For instance, if you are a scientist who thinks you’d really like marketing, consider if you can gain some experience in bite-size chunks to see if you like it before you jump into a full-on sales and marketing role straight from the bench. Could you be the social media marketing officer for a student club, volunteer to promote events for your department or get a small taste of that role in some other way first? If you are interested in a writing or editing career, could you write or edit a blog regularly or take on contract editing in small bits to see if you enjoy the process? If you aren’t certain you’re cut out for an industry position but are pretty sure you want a research-intensive career, could you do an industry postdoc, participate in an industry internship or simply visit a company site to see if you like the for-profit sector and industry atmosphere?

Experiential learning opportunities in career development for graduate and postdoctoral trainees are proliferating. Audra Van Wart and her colleagues have noted, “Experiential learning approaches can incorporate a vast spectrum of activities that provide hands-on experience and learning, both inside and outside a classroom setting … that are immersive or include an element of practicing or exercising a skill or set of skills.” They identify four categories of career and professional development experiential learning activities: job simulations, employer site visits, job shadowing and internships. Those different types of experiences can each give you a different perspective on what might be a good next move for you. Consider what level of knowledge you have to date in the area that interests you and what level of scaffolding (pre-knowledge, preparatory experiences or support) you might need to engage in a more immersive or intensive experience—one that would best advance you beyond the current phase of your career development.
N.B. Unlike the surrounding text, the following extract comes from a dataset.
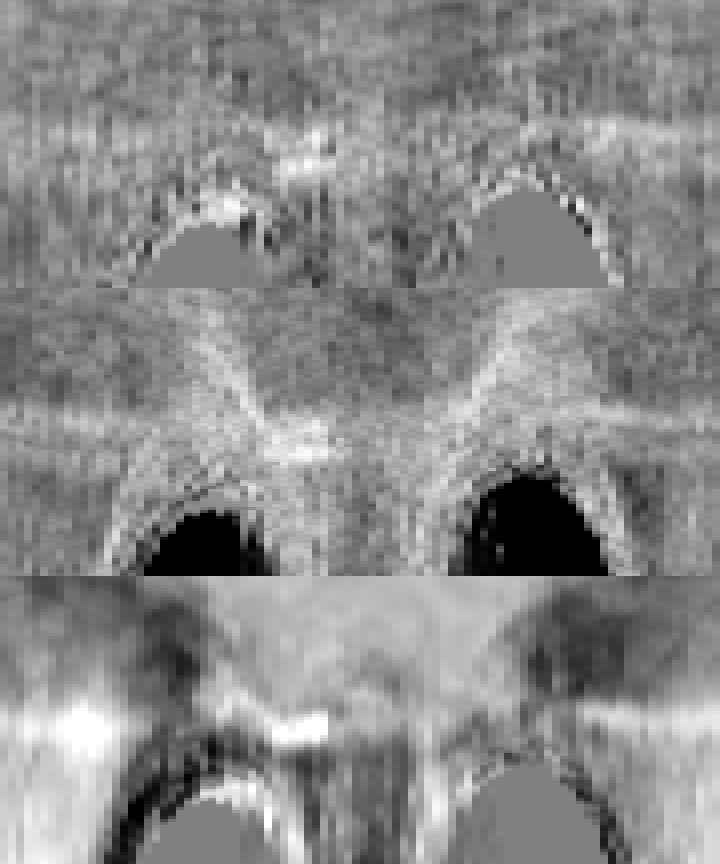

After you’ve passed the reading-resources-about-a-possible-new-position stage, the talking-about-it-with-other-professionals stage and the exploring-job-ads stage, you may be plateauing and need a shove into the experiential learning world to accelerate your career exploration and progress. In fact, there are some fantastic experiential learning resources for graduate students and postdocs around career and professional development. An example is Intersect JobSims, which allows users to explore experiential learning activities developed by professionals in two dozen career fields, in collaboration with graduate career development professionals. Or, as a next step, consider attending a site visit program to gain an immersive experience of what that sector or company is like. If your institution doesn’t yet have a site visit program, consider helping to found one. Or check out the University of California, Berkeley’s Postdoc in Industry Exploration program, which you can read about in Nature, or the multi-institution ELITE Consortium, which organizes site visits.

As a capstone experience, you may even elect to search out opportunities to participate in an internship in the sector or career area of your choice. In fact, Patrick D. Brandt and colleagues recently found that participating even in high-dose professional development experiences like internships is not associated with loss of efficiency or productivity in your research and scholarship.

As we roll into a new year ahead, this is a great time to take stock of your own career journey and where you are positioned along the experiential spectrum. What’s a next phase in the coming year that you might be able to turn into an experiential learning opportunity? Start brainstorming possible connections, programs and timelines to plan your own experiential learning adventure now. The message is clear: experiential learning is worth the time to invest in prototyping your future. What are you waiting for?